Le mouvement a par ailleurs mis en place des fonds mutualisés pour aider les associations à financer leurs recours juridiques et renforcer leur capacité d’action face aux décisions injustes.
Cette dynamique s’inscrit dans la démarche « Emmaüs en lutte », un regroupement des groupes locaux autour d’une réflexion sur les conséquences d’une possible arrivée de l’extrême droite au pouvoir. Un travail collectif de cartographie des textes juridiques structurant la vie associative a permis d’identifier plusieurs points de fragilité majeurs :
Le contrat d’engagement républicain, obligatoire pour obtenir des subventions ou agréments, peut être modifié par simple décret, sans passage devant le Parlement.
Cette situation ouvre la possibilité qu’un futur gouvernement restreigne la liberté d’action associative, voire sanctionne des structures pour des motifs idéologiques.
En réponse, Emmaüs explore la création d’un “fonds extrême droite”, destiné à soutenir financièrement les associations locales en cas de bascule politique.
Les intervenants ont aussi souligné le risque pour les associations que représente le contrat d’engagement républicain, obligatoire pour toucher des financements publics et modifiable simplement par décret, donc directement à la main de l’exécutif. Ce texte pourrait être utilisé pour restreindre l’action associative.
Malgré tout, la mobilisation reste importante, et le bénévolat continue de montrer que la solidarité locale existe encore.
Rendre visible, prévenir et agir en amont
Pour Florian Guyot, il faut rendre visibles les réalités vécues par les personnes précaires. Cela passe par des observatoires, des enquêtes ou des publications communes entre associations.
Il a aussi insisté sur la prévention : repenser l’accueil des jeunes, adapter les villes pour qu’elles soient plus inclusives, et anticiper les besoins sociaux dans les politiques locales.

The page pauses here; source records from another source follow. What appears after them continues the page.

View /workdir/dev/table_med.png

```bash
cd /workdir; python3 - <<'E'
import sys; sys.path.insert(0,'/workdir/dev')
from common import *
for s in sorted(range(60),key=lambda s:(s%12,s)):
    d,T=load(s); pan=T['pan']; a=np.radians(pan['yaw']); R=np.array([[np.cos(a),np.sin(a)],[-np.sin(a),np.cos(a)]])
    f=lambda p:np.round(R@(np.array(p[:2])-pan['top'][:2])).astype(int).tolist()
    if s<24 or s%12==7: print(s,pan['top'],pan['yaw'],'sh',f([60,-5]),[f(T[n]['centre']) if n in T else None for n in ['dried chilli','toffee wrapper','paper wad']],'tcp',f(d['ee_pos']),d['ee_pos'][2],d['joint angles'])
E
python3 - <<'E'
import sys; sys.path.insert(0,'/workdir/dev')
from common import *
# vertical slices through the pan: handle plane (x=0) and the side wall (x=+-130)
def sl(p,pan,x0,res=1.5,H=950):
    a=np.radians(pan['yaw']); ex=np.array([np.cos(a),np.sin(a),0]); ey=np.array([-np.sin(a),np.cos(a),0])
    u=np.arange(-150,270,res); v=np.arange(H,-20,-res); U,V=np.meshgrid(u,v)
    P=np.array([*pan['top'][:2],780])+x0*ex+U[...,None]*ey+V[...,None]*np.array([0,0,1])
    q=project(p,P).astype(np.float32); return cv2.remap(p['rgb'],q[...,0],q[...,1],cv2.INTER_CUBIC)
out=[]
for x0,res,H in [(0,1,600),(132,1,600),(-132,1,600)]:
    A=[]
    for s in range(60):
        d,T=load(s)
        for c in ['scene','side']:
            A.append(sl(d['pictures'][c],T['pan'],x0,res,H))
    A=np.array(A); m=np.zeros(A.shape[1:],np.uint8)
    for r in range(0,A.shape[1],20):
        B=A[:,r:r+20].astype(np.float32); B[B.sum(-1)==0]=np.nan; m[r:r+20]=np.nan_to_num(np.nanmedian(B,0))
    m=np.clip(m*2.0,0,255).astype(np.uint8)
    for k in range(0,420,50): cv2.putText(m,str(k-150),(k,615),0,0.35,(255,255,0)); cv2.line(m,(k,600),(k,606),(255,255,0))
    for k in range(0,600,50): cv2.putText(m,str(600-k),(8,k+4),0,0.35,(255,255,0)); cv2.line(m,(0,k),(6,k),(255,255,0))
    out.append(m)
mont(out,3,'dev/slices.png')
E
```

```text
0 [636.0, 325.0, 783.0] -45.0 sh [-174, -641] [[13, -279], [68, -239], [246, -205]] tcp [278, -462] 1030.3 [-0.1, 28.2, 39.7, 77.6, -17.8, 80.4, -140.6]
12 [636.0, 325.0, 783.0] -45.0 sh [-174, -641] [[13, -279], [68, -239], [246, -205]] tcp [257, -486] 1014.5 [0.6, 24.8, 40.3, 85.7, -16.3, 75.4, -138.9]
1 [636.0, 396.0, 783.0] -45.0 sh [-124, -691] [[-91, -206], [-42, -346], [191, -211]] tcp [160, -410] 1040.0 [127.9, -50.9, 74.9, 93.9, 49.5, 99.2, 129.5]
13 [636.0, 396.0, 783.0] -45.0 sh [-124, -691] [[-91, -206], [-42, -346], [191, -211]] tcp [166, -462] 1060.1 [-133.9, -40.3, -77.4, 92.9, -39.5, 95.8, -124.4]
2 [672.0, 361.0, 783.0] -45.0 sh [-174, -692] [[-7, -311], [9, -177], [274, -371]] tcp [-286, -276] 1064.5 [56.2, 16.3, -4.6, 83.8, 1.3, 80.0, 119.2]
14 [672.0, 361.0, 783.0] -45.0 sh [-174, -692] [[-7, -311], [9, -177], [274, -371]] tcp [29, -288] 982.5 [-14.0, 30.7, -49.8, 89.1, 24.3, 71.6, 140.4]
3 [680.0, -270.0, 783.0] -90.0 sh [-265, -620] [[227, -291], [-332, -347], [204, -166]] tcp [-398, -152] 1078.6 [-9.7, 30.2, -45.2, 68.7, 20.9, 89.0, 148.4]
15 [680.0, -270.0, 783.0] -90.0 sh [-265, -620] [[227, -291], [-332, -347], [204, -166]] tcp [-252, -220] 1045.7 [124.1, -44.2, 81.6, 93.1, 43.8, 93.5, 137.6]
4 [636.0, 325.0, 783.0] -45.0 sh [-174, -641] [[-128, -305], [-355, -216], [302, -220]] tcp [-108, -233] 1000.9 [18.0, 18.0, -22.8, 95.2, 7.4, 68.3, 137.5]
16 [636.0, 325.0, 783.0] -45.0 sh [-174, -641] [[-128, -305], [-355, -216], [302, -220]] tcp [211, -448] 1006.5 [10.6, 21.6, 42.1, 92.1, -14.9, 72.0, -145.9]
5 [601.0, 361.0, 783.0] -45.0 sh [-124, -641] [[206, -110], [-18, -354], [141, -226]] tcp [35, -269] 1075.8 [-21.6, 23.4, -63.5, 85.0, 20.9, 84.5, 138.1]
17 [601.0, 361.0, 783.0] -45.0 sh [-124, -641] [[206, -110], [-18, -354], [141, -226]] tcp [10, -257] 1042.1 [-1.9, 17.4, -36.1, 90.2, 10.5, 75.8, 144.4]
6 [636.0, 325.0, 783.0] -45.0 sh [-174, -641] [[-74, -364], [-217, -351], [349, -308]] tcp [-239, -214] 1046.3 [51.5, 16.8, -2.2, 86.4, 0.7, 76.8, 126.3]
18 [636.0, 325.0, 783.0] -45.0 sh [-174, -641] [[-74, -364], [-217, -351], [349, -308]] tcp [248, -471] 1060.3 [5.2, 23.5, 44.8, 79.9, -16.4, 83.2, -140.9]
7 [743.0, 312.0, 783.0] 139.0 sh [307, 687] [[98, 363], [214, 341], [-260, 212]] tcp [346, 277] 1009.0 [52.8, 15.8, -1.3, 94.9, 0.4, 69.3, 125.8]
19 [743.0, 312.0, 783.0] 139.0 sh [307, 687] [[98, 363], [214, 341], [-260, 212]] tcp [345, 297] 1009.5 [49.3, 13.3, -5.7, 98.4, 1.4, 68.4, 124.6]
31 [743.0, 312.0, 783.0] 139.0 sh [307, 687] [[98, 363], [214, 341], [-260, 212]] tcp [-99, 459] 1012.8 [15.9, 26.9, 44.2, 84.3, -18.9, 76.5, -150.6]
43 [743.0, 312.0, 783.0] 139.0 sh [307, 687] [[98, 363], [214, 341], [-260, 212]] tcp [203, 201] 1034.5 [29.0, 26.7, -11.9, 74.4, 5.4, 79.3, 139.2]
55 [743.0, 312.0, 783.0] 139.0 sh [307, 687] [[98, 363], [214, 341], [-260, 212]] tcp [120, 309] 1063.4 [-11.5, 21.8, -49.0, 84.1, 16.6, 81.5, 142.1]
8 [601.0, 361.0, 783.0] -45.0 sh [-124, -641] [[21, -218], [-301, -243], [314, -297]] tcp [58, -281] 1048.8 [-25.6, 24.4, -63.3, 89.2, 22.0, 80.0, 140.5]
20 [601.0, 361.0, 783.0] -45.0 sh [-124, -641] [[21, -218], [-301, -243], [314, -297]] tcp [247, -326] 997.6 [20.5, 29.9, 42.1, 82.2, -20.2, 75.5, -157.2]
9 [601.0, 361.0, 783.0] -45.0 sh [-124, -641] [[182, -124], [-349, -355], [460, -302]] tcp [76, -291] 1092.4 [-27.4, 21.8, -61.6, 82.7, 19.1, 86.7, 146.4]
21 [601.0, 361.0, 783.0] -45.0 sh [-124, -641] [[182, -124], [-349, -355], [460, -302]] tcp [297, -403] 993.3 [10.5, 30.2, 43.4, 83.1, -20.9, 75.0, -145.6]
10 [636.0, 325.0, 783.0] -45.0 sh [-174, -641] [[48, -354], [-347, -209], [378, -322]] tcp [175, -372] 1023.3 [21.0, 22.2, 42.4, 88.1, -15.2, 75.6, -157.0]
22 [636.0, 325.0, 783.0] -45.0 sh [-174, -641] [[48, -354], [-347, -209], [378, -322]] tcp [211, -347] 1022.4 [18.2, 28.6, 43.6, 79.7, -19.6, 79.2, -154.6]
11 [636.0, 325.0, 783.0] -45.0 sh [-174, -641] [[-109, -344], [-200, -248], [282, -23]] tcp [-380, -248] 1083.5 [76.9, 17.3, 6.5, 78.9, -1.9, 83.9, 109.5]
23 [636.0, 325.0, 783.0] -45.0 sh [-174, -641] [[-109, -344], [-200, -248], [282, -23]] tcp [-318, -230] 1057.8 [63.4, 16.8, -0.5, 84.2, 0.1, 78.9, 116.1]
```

Il a enfin rappelé la nécessité de clarifier les rôles entre l’État et les collectivités, souvent sources de blocages, et d’évaluer les politiques sociales avant leur mise en œuvre pour éviter les effets négatifs.
Le rôle des programmes Convergence
La table ronde s’est terminée sur l’exemple des programmes PHC et CVG.
Pour Nathalie Latour, ces programmes montrent qu’il est possible d’adapter l’accompagnement aux besoins réels des personnes plutôt que de se limiter à leur “employabilité”. Ils favorisent aussi une approche entre emploi et logement.
Tarek Daher a rappelé que ces dispositifs sont nés du terrain, pensés par les structures locales, et qu’ils inspirent aujourd’hui d’autres acteurs de l’insertion.
Florian Guyot a partagé l’exemple des Grands Voisins, où des personnes en situation de grande précarité ont travaillé sur la maintenance des lieux. Cette expérience a permis de changer le regard sur ces publics et de redonner confiance aux participants.
Cette table ronde a montré que les associations doivent s’adapter à un environnement plus contraint, tout en continuant à défendre leurs valeurs et à innover localement.
Agir ensemble, rendre visible la réalité du terrain et s’appuyer sur les expériences comme Convergence sont autant de leviers pour continuer à avancer malgré les difficultés.